Congress should also update the criteria for purchasers in unregulated private offerings. The SEC established these criteria — income of $200,000 or net worth of $1 million — 30 years ago, when only 1.6 percent of U.S. households qualified. Inflation has quadrupled the percentage of qualifying households.

Congress should return the definition of accredited investors to levels where they are likely to be capable of understanding and bearing substantial risks. Congress could, for example, increase eligibility to purchase private offerings to those with incomes of more than $600,000 or net worth of $3 million.

Third, the bill would raise the threshold requiring companies to issue public financial reports from 500 shareholders to 2,000. This legislative exemption would also exclude from this 2,000 threshold any shareholders employed by the company. These changes would dramatically reduce the number of public companies required to publish annual and quarterly reports for investors. More than two-thirds of all public companies would be exempt under the bill’s new criterion.

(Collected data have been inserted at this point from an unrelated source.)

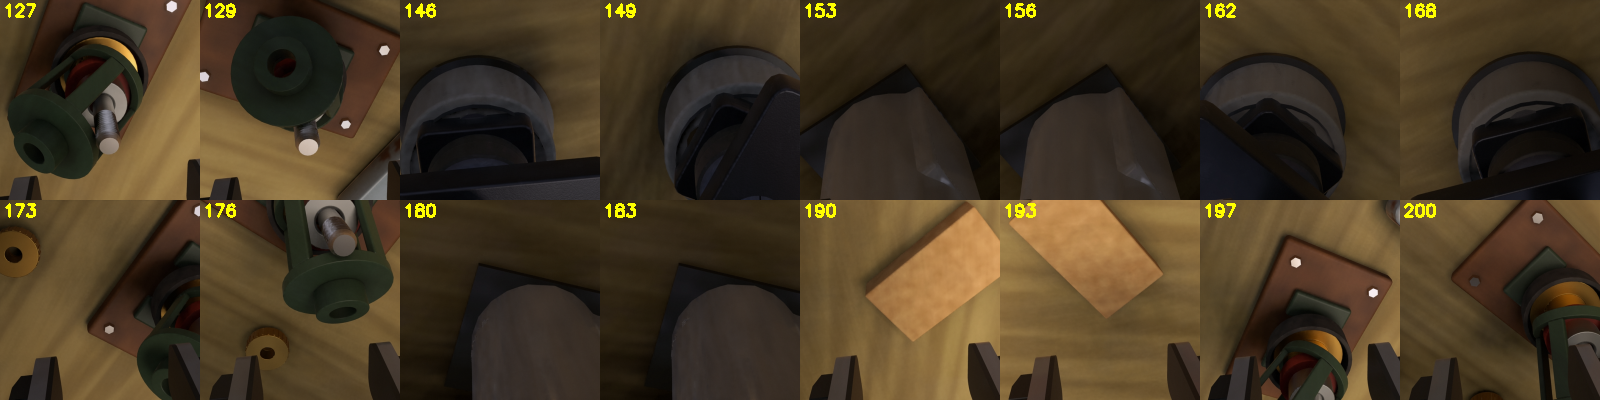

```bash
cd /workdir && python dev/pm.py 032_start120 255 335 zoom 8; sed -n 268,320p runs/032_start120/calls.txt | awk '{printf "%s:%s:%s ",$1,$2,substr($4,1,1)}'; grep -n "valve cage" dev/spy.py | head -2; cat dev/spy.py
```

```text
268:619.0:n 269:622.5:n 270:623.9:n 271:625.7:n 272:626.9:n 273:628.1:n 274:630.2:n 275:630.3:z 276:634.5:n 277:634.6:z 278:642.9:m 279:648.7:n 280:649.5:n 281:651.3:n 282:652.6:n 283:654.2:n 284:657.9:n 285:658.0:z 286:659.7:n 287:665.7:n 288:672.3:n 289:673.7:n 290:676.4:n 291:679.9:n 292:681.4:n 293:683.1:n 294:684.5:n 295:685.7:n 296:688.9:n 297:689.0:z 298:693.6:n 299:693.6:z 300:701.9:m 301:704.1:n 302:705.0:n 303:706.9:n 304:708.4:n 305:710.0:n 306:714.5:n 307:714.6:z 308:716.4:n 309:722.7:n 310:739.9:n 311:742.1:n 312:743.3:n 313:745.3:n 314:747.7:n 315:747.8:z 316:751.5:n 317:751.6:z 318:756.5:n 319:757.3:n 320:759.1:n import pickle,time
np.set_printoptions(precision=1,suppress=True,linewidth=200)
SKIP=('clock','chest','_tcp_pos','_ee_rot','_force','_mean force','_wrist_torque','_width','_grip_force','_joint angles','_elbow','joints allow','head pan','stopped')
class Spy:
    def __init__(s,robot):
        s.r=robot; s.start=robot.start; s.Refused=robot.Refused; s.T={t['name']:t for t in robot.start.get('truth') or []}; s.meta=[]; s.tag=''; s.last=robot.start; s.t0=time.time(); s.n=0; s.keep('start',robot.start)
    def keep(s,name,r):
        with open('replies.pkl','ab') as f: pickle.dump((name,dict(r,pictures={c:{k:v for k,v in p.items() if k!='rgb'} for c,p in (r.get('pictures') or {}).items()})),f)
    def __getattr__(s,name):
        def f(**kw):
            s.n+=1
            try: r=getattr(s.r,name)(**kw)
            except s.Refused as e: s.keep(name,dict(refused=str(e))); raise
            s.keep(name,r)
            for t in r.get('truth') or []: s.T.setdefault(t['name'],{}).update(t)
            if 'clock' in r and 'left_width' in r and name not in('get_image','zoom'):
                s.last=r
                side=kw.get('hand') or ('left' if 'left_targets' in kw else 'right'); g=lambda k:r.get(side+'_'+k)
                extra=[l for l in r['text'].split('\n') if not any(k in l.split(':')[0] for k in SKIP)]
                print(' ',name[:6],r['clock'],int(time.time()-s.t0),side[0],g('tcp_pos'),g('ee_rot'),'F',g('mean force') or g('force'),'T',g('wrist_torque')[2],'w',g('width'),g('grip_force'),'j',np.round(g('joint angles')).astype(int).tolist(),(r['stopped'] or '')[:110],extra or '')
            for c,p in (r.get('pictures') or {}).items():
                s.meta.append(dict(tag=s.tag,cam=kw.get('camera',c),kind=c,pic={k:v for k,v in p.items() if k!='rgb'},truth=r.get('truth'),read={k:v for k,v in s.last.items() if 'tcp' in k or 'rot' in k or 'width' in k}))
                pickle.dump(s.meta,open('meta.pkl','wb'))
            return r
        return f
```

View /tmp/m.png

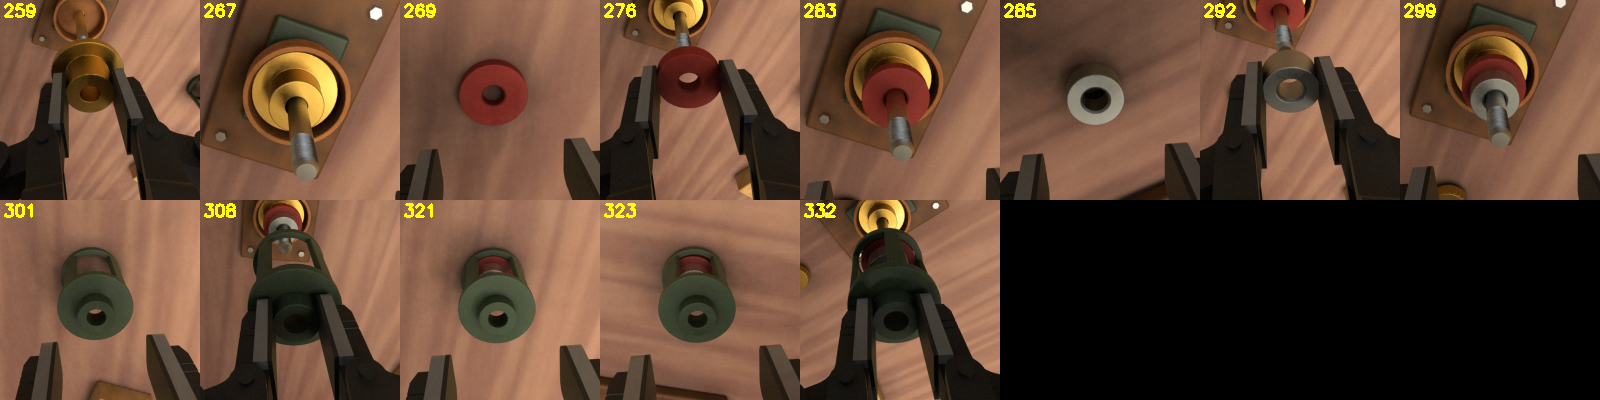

Such information helps keep stock prices accurate and guides the allocation of capital to productive companies. Without regular reports, shareholders have little idea of how to value securities traded on U.S. markets.

We do agree with the proposal to exclude employee shareholders. Many small companies use stock options to attract talent. Once this change is made, we believe companies with more than 500 shareholders should continue to publish reports.

Finally, the bill encourages initial public offerings by reducing regulatory requirements. For example, the bill would require only two years of audited financial reports, instead of three years, for offerings by small companies. Once public, these companies could avoid some burdens imposed on large companies, such as auditor attestation of internal controls and shareholder advisory votes on compensation.

Although we generally support these proposals, they apply to an overly broad range of companies — those with less than $1 billion in revenue or an offering size under $700 million. Under these criteria, more than 90 percent of initial public offerings in 2011 would have been considered “small.” Congress should adopt a more realistic definition of a small business, such as one with fewer than $400 million in annual revenue.

There are powerful political temptations to encourage growth by reducing regulations on raising capital. But the bill before the Senate goes too far and could spur more shady deals than new jobs. The Senate should rewrite the bill along the lines we suggest and set the legislation to sunset after three years. Toward the end of that window, Congress should evaluate the bill’s actual impact on small business and the investing public.